I flipped the switch and looked down as the plate ignited, and I felt the distinct feeling of falling. In what seemed like 30 seconds but was more like three, I found myself standing in the tool shed. Excellent. After a quick systems check to make sure that all my bits and pieces were still in their correct spots and functional, I was swept up by sudden giddiness. It worked! My whole world was about to change. I quickly redressed and made my way back into the house to email Destiny. Subject: It worked! Yayy!
She and I have chatted and emailed for a long time. In fact, it was she who first lamented the non-existence of a teleporting device. I couldn't help wondering if she was more excited or scared about my creation. The proof is in the pudding, it is often said, so I formulated my proposal. I packaged up the second plate securely, and a $37.50 trip to the post office later, it was on it's way to Finland. Sangen hyvΓ€.
Who knows what really goes through a woman's mind when she decides something. All one can do is hope, really. So I hoped. I hoped she would put her ok on the plan. I'm not sure I would have if I were in here shoes. Flee the city and run off to my parent's barn with a silly electronic contraption? Stand stark naked on the aforementioned contraption at precisely 7:00 p.m. local time? Trust an American mad scientist that my giblets wouldn't end up in a scrambled pile of goo 8,000 miles away in a surprise location? Never mind the feat of actually believing that I was who I said I was and not some psycho-retardo-stalker-sicko type. It was too much to ask, really, but in some twisted corridor within her synaptic coils, everything aligned and clicked into place, and she said "yes."

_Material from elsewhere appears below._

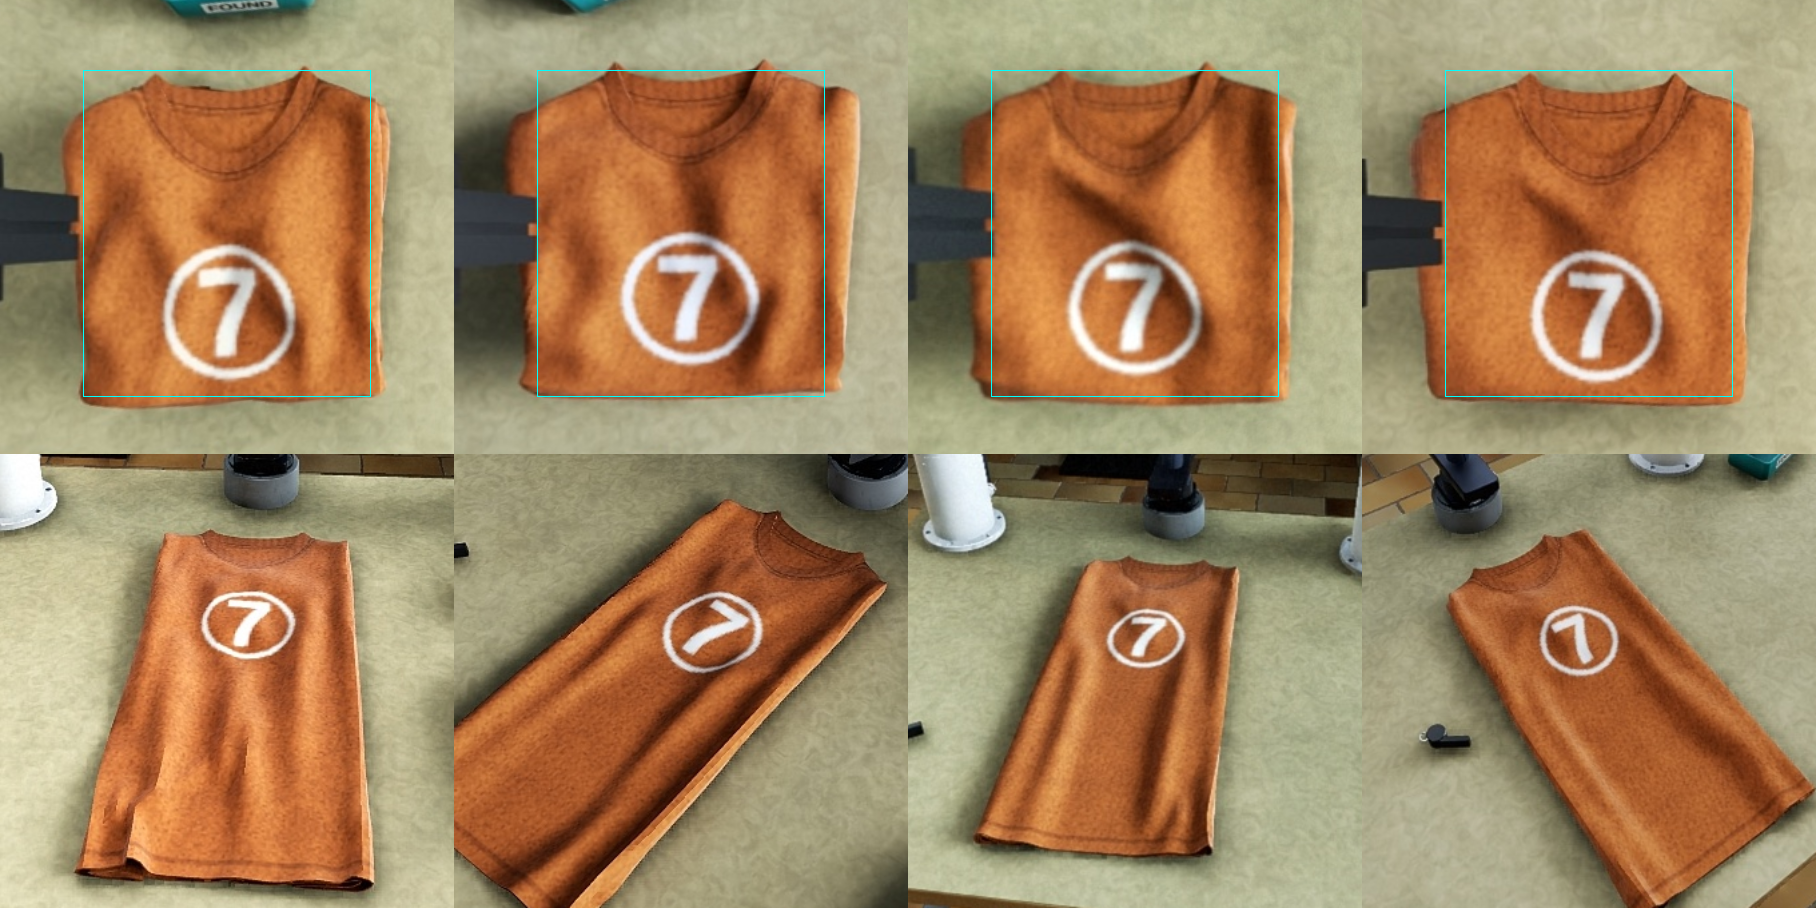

After a quick little freakout session, I went about setting the plan in motion. I loaded the generator, teleport plate, camping gear and anything else I think I might have needed into my 4x4 pickup and headed off to my secluded mountain property. Oh, this was going to be good. If it worked.
We kept in touch via my satellite modem and laptop, and it worked like a charm. The plate arrived in timely fashion (I'd sent it before revealing my plan to her on a gamble), and she lugged it along with some luggage on the train to her parent's house. They were away on holiday, so she had the place to herself. It couldn't have worked out better.
Early the next morning, I fired up the generator and found a flat, stable location for the teleport plate. With everything in place, I sent her an instant message: Plug in the plate, and put your gear on it, then stand back! Teleportation in 1 minute!
My heart thumped out the seconds as the minute went slowly by, and when the second hand reached its zenith, I flipped the switch. Three seconds later, a red backpack materialized on the plate, the blue sparks of static discharge melting off into the air. I grinned broadly, and put a pre-made card on the plate, hit the switch, watched it vanished, and then turned back to my laptop. Instant message: You're next! Reply: Got the card saying the same thing! Teleport in exactly 3 minutes.
I checked my watch, and tried to put myself in her shoes, or her bare feet as the case would soon be. She didn't even know where she was teleporting to, never mind being naked. Now THAT is trust. For the sake of what modesty she might have, I placed the teleport plate behind a tree, next to which I placed her backpack. I never need see her naked skin if she didn't want me to. Two minutes.